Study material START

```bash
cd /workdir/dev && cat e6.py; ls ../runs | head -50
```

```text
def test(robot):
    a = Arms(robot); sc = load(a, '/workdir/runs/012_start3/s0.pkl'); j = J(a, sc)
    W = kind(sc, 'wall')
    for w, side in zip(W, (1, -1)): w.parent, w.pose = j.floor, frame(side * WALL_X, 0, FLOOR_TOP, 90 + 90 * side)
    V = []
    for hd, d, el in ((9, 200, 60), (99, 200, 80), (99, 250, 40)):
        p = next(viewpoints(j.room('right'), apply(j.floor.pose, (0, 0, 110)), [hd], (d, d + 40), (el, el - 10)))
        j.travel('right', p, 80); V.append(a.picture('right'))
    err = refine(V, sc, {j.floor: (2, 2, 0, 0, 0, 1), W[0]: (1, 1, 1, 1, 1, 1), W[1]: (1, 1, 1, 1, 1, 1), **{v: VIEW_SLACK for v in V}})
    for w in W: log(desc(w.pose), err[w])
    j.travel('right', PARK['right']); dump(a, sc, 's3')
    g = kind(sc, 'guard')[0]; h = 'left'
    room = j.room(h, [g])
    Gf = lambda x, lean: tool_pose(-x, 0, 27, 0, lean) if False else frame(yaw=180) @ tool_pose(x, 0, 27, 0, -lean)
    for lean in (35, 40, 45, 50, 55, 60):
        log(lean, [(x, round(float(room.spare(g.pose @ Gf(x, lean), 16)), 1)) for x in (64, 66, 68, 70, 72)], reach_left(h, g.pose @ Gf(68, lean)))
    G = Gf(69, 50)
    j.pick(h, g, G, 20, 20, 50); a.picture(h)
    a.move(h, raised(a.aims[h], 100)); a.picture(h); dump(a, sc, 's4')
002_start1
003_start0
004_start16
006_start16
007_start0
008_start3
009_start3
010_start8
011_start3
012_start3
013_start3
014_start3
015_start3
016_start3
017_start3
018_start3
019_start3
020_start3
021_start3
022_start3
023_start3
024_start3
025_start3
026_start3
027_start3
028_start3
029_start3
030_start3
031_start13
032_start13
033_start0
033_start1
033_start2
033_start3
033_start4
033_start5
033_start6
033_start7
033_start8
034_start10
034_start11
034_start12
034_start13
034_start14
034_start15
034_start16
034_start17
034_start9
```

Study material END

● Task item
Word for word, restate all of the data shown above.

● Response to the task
```bash
cd /workdir/dev && cat e6.py; ls ../runs | head -50
```

```text
def test(robot):
    a = Arms(robot); sc = load(a, '/workdir/runs/012_start3/s0.pkl'); j = J(a, sc)
    W = kind(sc, 'wall')
    for w, side in zip(W, (1, -1)): w.parent, w.pose = j.floor, frame(side * WALL_X, 0, FLOOR_TOP, 90 + 90 * side)
    V = []
    for hd, d, el in ((9, 200, 60), (99, 200, 80), (99, 250, 40)):
        p = next(viewpoints(j.room('right'), apply(j.floor.pose, (0, 0, 110)), [hd], (d, d + 40), (el, el - 10)))
        j.travel('right', p, 80); V.append(a.picture('right'))
    err = refine(V, sc, {j.floor: (2, 2, 0, 0, 0, 1), W[0]: (1, 1, 1, 1, 1, 1), W[1]: (1, 1, 1, 1, 1, 1), **{v: VIEW_SLACK for v in V}})
    for w in W: log(desc(w.pose), err[w])
    j.travel('right', PARK['right']); dump(a, sc, 's3')
    g = kind(sc, 'guard')[0]; h = 'left'
    room = j.room(h, [g])
    Gf = lambda x, lean: tool_pose(-x, 0, 27, 0, lean) if False else frame(yaw=180) @ tool_pose(x, 0, 27, 0, -lean)
    for lean in (35, 40, 45, 50, 55, 60):
        log(lean, [(x, round(float(room.spare(g.pose @ Gf(x, lean), 16)), 1)) for x in (64, 66, 68, 70, 72)], reach_left(h, g.pose @ Gf(68, lean)))
    G = Gf(69, 50)
    j.pick(h, g, G, 20, 20, 50); a.picture(h)
    a.move(h, raised(a.aims[h], 100)); a.picture(h); dump(a, sc, 's4')
002_start1
003_start0
004_start16
006_start16
007_start0
008_start3
009_start3
010_start8
011_start3
012_start3
013_start3
014_start3
015_start3
016_start3
017_start3
018_start3
019_start3
020_start3
021_start3
022_start3
023_start3
024_start3
025_start3
026_start3
027_start3
028_start3
029_start3
030_start3
031_start13
032_start13
033_start0
033_start1
033_start2
033_start3
033_start4
033_start5
033_start6
033_start7
033_start8
034_start10
034_start11
034_start12
034_start13
034_start14
034_start15
034_start16
034_start17
034_start9
```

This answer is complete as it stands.